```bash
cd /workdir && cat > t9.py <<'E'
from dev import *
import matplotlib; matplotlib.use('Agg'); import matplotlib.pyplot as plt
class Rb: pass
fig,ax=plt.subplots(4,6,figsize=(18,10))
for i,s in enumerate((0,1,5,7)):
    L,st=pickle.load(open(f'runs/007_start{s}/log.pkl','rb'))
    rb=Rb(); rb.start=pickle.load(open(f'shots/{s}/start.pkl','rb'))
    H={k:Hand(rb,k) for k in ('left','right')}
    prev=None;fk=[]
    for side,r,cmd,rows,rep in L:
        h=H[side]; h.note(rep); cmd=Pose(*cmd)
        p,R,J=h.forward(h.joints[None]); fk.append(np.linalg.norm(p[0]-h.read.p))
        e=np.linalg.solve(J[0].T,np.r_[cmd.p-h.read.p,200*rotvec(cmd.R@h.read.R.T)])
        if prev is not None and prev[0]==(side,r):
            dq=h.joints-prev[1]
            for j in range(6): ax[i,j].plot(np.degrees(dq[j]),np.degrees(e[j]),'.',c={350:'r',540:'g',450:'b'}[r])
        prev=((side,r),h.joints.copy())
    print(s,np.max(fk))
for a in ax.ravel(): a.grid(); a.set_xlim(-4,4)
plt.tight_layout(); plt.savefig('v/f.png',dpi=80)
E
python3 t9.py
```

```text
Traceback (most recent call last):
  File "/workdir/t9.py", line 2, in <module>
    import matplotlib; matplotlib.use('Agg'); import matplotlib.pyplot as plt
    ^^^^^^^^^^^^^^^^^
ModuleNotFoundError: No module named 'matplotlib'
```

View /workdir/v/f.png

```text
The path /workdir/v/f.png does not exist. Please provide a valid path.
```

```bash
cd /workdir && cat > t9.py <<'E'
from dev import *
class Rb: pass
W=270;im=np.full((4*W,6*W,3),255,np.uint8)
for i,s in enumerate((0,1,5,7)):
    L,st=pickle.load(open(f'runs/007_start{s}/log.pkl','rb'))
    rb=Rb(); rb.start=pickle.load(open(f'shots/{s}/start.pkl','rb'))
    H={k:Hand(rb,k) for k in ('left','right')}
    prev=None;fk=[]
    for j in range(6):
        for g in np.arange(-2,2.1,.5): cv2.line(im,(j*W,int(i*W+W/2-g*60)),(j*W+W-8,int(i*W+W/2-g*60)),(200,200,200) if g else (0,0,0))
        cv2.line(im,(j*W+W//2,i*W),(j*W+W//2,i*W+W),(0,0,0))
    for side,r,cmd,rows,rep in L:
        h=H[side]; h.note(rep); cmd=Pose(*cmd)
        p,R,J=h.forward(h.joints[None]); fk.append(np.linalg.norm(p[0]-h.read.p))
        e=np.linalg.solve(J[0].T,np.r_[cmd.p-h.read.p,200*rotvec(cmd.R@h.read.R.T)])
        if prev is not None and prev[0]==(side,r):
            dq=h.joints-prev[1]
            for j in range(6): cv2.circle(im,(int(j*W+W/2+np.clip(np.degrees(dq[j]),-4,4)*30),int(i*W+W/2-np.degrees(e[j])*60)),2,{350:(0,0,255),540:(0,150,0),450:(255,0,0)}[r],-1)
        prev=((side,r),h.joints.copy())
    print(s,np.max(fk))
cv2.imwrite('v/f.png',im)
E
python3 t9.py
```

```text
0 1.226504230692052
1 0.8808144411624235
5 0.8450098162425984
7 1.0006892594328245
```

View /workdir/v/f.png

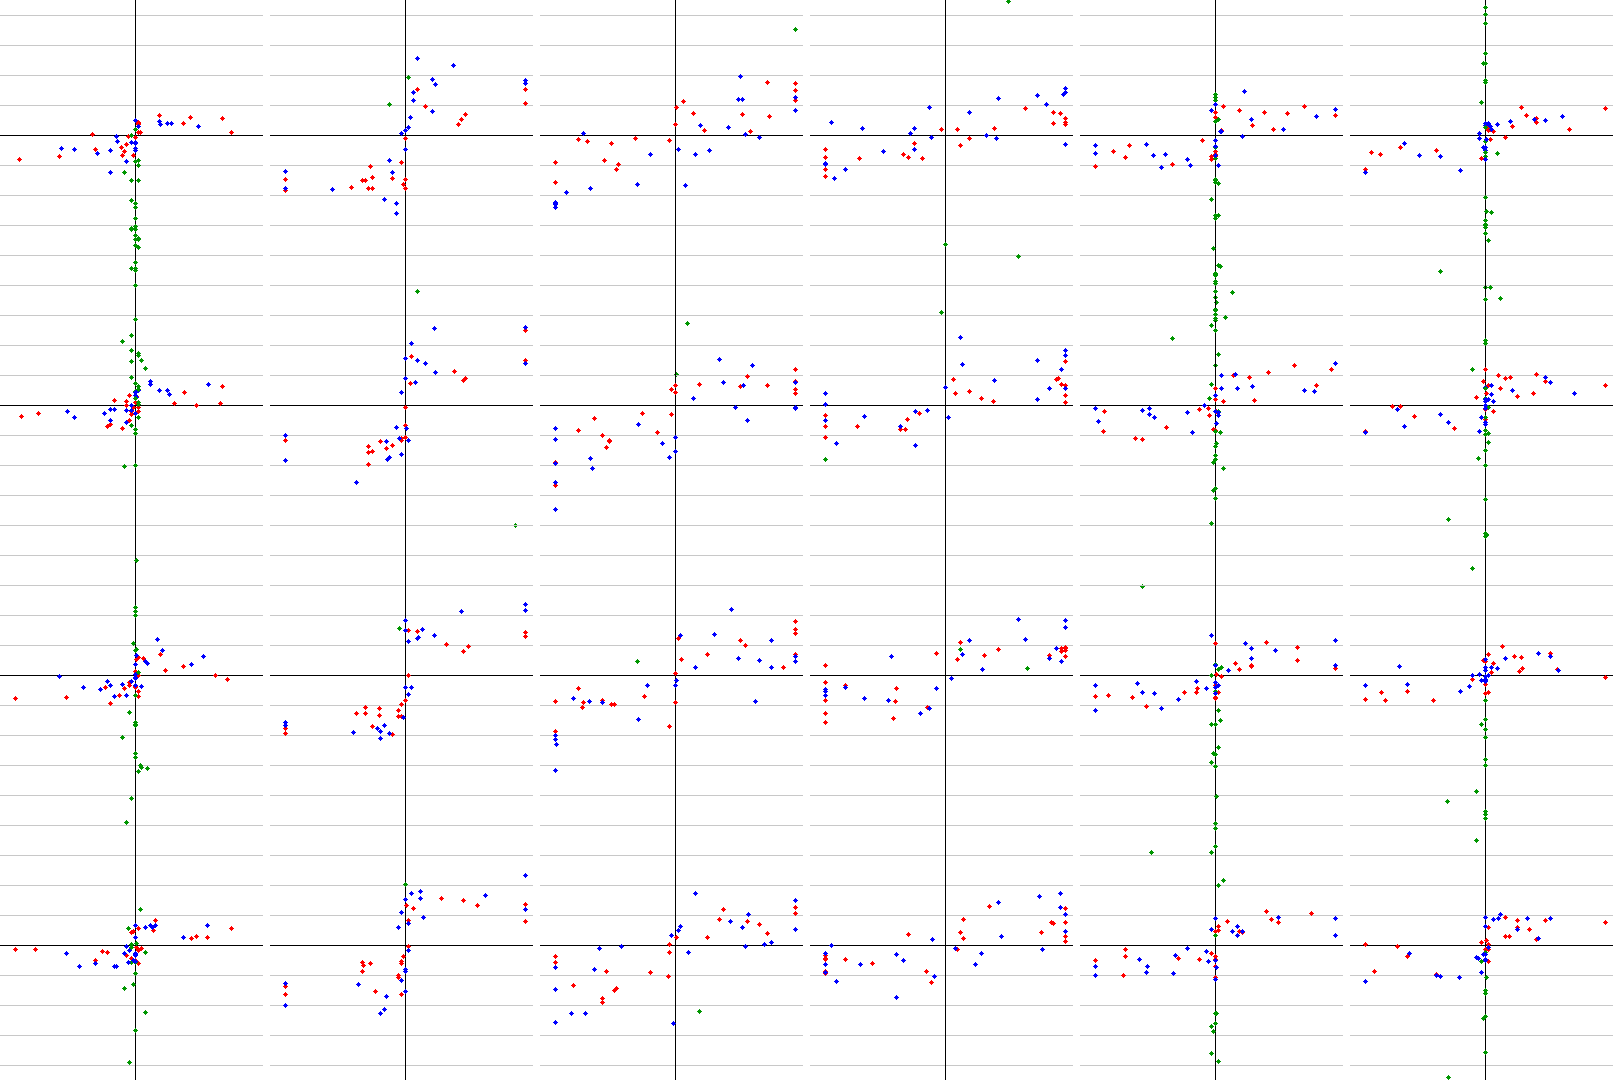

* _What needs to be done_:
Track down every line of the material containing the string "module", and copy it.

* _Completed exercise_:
  File "/workdir/t9.py", line 2, in <module>
ModuleNotFoundError: No module named 'matplotlib'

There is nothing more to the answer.